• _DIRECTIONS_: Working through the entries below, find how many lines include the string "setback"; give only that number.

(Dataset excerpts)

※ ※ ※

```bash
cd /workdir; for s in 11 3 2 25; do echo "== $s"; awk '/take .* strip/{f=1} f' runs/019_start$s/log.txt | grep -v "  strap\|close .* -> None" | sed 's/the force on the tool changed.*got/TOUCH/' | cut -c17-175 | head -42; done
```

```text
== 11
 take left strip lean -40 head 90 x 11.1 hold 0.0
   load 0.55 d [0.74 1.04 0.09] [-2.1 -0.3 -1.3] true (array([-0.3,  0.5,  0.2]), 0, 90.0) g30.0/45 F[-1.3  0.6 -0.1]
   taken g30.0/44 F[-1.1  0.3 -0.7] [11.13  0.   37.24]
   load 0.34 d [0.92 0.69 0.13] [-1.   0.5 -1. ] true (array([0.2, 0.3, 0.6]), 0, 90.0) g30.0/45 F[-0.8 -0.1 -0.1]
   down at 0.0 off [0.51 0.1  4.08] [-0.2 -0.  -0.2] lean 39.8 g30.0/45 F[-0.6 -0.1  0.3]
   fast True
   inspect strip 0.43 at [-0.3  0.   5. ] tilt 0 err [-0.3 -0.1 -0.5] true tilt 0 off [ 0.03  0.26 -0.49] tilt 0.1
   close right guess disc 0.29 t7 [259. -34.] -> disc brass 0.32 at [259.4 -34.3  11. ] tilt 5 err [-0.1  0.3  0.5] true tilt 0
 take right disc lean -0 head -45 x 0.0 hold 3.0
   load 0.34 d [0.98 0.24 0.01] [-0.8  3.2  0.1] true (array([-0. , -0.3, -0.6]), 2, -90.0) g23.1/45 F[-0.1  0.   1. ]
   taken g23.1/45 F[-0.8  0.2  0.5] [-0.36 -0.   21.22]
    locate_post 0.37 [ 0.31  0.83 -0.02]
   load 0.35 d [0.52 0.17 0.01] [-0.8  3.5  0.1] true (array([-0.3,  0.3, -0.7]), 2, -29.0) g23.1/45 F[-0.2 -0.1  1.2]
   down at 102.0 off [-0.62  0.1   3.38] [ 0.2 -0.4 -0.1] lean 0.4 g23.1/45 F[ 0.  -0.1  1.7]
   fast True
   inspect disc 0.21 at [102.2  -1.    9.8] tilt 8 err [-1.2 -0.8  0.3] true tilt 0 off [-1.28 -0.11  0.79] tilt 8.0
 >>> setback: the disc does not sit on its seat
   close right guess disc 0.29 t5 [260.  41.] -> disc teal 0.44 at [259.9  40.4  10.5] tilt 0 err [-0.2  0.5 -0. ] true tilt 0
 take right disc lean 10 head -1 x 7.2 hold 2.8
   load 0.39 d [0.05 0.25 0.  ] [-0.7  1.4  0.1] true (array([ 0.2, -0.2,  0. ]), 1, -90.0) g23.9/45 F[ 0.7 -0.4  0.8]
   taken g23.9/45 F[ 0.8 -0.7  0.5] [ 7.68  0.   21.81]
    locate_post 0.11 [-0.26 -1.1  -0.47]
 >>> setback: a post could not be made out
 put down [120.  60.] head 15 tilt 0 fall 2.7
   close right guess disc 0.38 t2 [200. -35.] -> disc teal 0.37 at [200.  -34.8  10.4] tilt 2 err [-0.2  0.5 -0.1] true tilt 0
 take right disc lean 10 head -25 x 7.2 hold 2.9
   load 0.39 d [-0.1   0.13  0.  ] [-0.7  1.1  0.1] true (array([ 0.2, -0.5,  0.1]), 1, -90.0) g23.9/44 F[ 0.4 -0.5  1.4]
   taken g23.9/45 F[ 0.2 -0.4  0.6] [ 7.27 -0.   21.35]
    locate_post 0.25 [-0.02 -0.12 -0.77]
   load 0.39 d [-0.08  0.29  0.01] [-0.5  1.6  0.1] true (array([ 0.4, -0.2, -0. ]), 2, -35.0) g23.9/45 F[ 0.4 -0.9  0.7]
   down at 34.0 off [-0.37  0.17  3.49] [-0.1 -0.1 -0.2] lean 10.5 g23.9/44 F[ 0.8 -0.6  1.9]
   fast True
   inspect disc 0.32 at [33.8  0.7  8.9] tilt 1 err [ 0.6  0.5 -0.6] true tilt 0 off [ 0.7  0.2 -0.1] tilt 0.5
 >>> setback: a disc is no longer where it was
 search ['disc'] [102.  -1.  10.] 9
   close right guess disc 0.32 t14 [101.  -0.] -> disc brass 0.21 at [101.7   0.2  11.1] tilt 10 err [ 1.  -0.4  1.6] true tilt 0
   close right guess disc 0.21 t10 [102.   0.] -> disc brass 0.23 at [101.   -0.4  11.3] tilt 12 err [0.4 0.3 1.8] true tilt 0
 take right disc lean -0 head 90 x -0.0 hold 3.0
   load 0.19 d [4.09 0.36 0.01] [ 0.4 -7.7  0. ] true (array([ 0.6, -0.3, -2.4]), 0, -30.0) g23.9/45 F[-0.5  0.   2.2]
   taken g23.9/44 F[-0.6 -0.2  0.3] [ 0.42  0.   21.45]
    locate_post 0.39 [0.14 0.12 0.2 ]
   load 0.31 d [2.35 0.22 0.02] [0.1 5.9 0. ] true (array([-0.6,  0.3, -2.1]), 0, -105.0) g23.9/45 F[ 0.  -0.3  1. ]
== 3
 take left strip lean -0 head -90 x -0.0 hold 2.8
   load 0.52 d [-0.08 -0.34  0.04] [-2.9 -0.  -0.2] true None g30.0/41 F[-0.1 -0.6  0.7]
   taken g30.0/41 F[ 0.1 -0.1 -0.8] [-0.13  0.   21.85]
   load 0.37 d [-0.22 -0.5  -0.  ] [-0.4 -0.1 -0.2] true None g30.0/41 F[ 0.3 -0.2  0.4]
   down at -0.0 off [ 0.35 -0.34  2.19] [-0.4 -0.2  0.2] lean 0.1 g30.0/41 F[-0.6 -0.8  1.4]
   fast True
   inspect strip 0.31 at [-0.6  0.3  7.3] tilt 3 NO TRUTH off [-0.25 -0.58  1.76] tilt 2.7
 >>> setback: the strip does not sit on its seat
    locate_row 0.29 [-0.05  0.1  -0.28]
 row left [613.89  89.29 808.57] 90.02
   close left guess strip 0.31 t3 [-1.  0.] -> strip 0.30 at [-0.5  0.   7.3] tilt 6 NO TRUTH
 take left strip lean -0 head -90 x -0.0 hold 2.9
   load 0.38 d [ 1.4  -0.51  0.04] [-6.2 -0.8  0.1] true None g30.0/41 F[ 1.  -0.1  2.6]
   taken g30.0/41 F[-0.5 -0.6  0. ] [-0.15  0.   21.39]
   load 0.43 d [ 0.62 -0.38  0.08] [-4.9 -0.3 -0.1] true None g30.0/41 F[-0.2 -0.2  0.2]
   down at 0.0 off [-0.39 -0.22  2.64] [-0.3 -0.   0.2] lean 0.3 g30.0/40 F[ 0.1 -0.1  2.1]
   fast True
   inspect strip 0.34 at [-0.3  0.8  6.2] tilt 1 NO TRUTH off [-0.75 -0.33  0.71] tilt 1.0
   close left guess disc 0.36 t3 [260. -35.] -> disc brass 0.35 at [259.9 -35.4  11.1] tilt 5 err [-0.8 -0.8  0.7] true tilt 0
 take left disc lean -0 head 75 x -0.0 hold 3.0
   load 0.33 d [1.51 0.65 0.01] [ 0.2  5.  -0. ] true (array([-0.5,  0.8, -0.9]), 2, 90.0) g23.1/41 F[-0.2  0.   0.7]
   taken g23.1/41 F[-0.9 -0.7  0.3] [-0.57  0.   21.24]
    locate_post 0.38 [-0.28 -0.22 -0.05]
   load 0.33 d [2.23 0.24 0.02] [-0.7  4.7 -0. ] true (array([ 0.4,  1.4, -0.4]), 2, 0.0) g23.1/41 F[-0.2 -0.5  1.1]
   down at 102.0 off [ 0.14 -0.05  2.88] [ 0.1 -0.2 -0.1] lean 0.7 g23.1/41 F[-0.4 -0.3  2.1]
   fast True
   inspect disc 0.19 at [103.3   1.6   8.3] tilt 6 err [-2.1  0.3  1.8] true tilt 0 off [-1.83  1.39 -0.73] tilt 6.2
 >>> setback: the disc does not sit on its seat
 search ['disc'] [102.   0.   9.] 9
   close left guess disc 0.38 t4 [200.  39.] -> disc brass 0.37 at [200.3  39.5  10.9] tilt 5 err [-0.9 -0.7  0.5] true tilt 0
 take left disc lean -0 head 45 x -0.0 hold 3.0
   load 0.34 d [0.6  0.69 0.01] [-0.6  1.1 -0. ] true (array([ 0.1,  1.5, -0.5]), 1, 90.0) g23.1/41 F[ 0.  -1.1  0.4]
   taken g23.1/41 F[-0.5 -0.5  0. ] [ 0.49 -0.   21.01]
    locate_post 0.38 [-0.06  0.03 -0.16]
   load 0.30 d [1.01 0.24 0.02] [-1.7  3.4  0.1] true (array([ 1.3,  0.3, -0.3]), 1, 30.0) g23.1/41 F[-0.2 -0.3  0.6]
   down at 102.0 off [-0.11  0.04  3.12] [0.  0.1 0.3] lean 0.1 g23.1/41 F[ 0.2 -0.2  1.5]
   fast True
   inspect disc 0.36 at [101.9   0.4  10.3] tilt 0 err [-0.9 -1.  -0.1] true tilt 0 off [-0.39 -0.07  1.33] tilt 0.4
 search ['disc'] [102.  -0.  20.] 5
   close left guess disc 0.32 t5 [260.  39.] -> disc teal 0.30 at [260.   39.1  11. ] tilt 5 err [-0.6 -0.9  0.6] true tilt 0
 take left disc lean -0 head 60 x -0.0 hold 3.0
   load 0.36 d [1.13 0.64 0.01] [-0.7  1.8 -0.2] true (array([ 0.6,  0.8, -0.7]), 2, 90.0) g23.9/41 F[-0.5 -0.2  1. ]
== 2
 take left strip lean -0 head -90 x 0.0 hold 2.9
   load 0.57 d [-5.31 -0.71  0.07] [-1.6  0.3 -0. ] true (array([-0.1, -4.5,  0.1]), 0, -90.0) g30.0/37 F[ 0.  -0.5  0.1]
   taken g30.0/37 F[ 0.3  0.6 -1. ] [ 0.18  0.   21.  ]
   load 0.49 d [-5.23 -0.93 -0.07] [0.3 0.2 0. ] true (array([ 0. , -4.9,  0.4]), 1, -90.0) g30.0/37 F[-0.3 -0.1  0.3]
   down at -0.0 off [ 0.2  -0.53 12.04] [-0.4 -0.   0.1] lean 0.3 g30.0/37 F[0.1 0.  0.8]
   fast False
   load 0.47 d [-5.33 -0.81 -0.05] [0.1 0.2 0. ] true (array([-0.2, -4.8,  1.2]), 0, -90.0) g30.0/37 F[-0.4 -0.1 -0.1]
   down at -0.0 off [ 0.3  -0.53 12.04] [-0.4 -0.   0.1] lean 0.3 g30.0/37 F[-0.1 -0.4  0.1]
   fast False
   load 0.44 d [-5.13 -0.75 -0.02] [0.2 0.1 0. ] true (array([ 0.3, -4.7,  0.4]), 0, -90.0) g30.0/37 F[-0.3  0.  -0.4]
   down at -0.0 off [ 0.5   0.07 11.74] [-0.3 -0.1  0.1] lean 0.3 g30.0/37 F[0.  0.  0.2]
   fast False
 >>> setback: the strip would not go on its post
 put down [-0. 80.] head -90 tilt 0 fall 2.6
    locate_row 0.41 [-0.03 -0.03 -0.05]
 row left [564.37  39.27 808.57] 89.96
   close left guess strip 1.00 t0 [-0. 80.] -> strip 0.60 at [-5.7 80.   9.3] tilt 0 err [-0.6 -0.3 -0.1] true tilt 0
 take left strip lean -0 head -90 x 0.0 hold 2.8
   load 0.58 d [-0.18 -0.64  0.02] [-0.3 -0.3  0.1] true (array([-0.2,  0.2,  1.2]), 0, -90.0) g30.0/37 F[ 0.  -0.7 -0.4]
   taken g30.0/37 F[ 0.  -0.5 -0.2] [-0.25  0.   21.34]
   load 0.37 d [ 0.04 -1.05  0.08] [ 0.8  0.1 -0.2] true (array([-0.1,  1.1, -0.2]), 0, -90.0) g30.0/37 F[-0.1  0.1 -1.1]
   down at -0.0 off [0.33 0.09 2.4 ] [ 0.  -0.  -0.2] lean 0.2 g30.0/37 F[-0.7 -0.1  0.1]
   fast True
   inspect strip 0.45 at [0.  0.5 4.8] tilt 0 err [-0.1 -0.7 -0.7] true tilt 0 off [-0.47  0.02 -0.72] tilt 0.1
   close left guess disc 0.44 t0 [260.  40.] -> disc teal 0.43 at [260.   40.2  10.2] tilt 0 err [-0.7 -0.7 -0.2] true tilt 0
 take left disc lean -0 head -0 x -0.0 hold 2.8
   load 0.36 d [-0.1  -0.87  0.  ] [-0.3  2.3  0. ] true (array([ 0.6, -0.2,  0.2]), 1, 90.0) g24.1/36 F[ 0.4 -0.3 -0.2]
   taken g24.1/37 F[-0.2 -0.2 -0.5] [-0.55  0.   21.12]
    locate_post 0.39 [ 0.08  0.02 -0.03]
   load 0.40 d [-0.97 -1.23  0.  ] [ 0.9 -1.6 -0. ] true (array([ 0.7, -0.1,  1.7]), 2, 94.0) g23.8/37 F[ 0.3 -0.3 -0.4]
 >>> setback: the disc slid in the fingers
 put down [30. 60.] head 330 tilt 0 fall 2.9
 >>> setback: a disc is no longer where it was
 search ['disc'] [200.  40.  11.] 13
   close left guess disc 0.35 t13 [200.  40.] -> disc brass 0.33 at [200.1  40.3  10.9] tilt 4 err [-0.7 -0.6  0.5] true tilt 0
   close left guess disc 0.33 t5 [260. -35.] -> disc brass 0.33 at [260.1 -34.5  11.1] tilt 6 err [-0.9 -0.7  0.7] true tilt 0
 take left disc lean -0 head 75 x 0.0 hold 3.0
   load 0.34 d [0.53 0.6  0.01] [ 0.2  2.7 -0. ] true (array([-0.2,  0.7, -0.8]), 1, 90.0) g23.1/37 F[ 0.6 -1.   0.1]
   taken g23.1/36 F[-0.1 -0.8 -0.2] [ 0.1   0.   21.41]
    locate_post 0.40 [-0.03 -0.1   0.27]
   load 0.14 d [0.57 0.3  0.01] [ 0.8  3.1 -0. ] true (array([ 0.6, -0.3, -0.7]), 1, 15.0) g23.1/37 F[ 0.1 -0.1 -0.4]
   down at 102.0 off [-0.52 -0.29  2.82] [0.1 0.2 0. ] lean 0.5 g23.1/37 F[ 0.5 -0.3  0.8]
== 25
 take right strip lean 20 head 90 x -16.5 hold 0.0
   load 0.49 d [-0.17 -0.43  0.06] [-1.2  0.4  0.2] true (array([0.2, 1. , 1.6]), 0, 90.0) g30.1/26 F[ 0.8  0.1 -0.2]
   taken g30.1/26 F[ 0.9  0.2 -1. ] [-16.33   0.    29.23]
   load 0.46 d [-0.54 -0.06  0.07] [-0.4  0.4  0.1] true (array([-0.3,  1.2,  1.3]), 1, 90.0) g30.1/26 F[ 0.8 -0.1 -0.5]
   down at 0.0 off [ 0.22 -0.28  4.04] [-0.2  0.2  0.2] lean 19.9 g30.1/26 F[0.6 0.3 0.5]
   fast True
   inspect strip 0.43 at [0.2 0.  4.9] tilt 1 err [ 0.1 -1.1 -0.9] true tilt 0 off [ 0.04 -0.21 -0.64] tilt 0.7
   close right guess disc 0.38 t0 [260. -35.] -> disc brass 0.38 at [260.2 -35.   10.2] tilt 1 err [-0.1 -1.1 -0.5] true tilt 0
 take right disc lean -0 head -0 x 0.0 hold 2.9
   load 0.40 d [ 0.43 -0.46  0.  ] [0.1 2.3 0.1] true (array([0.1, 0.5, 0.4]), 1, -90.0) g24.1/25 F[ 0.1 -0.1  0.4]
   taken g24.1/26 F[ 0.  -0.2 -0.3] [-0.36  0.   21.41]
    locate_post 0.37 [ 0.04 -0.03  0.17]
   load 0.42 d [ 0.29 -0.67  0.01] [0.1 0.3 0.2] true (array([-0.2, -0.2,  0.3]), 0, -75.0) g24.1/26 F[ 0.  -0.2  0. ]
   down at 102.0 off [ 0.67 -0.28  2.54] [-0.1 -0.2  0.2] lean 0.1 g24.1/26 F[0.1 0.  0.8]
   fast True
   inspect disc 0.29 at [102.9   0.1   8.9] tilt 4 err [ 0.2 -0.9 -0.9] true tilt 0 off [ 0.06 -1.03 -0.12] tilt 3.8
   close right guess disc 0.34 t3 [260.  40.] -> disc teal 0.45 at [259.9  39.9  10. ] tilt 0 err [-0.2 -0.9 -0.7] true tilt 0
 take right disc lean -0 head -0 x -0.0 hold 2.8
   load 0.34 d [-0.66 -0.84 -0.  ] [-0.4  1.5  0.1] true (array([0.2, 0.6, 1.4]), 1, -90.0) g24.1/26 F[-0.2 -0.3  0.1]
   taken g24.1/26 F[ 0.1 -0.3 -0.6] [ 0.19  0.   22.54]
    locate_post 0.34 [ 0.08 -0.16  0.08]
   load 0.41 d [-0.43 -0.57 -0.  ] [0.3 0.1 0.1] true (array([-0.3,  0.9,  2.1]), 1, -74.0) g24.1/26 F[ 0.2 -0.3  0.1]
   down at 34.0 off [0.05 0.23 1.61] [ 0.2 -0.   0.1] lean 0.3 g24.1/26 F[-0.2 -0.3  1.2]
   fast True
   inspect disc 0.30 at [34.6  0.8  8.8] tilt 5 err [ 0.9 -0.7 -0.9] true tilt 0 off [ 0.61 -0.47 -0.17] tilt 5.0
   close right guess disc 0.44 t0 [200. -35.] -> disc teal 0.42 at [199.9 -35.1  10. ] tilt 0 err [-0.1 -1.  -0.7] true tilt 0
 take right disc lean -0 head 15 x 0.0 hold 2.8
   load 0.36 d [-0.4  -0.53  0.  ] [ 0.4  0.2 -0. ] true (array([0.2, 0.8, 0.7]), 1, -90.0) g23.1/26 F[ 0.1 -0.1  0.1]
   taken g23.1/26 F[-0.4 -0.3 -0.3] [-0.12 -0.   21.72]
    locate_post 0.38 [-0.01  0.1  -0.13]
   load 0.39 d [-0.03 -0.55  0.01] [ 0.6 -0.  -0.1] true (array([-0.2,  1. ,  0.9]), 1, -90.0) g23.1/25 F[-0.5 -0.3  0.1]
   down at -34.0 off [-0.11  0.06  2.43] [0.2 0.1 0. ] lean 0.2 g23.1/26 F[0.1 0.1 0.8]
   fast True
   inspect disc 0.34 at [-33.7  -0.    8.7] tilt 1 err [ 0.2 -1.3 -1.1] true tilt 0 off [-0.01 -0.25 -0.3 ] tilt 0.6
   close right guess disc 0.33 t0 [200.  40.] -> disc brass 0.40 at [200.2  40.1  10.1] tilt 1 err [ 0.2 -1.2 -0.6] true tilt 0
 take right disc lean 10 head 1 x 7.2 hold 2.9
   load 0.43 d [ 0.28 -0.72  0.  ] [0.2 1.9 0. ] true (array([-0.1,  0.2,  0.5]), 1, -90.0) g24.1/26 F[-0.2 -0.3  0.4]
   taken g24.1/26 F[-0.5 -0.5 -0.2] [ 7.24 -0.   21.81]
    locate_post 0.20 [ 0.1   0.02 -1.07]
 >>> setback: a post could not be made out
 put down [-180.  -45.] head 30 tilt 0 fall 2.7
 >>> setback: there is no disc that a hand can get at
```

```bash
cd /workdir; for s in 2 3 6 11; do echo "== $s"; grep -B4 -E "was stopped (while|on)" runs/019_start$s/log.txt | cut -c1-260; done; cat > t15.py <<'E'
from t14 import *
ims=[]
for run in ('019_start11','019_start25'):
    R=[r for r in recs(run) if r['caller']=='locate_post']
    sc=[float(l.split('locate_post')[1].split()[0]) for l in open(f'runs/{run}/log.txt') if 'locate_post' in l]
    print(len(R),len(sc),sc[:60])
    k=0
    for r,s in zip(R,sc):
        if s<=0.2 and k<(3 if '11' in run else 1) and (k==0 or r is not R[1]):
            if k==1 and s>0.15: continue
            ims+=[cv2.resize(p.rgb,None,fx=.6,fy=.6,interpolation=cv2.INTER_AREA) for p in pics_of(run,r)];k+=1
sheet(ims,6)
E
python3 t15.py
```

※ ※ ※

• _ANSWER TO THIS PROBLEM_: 10